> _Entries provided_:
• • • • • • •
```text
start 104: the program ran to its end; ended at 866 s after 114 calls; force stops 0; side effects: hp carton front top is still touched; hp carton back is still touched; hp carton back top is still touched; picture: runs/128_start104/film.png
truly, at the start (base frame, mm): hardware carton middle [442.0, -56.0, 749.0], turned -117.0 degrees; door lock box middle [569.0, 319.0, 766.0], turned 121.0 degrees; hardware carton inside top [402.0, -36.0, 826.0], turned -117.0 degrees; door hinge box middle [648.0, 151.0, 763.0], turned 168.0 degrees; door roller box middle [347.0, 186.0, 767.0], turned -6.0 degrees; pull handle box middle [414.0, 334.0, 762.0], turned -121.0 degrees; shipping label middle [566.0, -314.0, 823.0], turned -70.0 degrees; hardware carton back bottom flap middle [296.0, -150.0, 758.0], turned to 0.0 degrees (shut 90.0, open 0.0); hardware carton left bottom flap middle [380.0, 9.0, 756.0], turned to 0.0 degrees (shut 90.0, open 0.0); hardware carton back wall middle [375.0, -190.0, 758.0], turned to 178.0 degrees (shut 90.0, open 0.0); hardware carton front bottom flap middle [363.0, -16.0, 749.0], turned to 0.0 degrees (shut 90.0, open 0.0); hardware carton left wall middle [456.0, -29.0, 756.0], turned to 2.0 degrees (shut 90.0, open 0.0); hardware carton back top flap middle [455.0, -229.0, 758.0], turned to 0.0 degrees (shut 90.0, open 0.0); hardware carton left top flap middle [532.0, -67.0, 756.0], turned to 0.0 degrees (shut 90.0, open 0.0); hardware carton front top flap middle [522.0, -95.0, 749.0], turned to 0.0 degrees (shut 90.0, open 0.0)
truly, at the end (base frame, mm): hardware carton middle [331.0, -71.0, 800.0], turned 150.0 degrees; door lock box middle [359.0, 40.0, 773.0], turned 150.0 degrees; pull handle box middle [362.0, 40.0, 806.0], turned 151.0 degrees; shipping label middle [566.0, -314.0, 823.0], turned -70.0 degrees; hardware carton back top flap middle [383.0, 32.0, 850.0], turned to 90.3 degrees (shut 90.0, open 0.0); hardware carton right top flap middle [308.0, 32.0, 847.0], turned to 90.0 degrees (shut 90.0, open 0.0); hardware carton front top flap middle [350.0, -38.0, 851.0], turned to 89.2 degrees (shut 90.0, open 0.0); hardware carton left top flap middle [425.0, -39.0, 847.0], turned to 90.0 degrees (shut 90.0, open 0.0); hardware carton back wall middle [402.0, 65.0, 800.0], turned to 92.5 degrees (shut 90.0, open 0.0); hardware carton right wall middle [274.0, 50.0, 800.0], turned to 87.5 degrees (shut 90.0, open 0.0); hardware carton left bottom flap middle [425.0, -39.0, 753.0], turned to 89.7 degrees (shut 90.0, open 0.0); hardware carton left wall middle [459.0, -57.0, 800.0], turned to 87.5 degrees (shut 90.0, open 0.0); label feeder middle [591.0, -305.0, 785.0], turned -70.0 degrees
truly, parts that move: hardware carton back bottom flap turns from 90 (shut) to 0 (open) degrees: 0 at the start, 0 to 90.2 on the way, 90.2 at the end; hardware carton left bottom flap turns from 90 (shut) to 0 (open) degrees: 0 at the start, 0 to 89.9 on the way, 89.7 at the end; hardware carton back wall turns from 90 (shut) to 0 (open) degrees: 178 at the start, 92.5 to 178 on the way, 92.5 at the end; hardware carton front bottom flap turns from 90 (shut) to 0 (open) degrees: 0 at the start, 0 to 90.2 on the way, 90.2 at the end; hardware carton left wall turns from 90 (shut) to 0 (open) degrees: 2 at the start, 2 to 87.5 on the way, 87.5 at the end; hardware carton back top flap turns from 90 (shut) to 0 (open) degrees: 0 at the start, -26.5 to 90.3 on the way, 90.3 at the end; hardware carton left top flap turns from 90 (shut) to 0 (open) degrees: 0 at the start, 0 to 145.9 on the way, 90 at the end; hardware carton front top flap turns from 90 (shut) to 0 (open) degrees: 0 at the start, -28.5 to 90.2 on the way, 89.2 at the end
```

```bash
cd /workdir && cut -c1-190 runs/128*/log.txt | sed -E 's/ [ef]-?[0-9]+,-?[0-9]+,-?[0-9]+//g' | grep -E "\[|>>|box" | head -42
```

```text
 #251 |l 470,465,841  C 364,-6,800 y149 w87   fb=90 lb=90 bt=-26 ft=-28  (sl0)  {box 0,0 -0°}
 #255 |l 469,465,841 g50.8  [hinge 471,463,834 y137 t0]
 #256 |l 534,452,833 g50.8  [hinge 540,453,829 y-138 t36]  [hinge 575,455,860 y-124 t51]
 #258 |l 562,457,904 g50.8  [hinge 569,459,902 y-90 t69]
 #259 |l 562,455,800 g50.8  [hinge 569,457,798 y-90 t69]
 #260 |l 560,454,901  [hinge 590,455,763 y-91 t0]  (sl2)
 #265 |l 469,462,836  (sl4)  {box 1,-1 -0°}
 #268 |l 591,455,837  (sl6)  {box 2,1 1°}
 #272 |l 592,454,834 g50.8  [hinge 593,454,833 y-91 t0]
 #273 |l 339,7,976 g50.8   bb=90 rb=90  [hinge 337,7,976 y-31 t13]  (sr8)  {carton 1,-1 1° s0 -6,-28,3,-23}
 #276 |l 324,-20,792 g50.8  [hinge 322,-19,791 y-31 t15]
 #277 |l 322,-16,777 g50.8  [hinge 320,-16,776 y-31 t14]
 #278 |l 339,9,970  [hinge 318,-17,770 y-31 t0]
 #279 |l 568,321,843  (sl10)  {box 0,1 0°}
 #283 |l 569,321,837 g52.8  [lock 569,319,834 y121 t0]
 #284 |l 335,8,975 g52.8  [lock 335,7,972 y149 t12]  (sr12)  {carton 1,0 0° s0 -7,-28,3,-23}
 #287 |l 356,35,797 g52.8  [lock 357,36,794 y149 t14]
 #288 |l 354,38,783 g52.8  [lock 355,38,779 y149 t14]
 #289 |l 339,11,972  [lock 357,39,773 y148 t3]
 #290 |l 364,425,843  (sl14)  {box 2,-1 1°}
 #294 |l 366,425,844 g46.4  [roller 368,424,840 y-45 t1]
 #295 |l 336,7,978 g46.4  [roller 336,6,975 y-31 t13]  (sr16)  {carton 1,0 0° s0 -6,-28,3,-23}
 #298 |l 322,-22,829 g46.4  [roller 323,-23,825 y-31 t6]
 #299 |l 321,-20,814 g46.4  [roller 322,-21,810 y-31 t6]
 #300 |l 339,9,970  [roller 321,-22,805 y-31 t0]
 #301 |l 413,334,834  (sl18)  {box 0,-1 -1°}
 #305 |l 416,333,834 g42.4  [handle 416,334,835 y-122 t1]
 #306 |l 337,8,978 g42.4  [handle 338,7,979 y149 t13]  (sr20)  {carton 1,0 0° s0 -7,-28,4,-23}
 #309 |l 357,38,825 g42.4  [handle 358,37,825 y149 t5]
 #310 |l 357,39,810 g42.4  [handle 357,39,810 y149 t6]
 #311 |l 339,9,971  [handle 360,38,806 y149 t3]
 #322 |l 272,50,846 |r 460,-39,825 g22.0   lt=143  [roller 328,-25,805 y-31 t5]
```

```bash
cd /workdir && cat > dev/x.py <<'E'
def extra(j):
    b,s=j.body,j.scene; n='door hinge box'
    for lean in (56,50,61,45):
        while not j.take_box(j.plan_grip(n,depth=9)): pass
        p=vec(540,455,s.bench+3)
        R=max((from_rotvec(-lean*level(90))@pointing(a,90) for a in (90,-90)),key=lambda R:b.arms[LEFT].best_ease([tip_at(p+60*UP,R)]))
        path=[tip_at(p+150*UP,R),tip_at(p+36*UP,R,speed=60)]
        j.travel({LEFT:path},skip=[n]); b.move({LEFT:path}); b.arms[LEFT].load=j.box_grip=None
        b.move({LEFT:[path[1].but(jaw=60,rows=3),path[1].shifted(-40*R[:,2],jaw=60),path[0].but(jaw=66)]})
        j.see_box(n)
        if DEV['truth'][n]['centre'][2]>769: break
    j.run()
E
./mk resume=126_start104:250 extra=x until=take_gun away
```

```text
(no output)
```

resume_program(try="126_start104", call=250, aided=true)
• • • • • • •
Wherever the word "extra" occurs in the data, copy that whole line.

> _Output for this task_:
def extra(j):
./mk resume=126_start104:250 extra=x until=take_gun away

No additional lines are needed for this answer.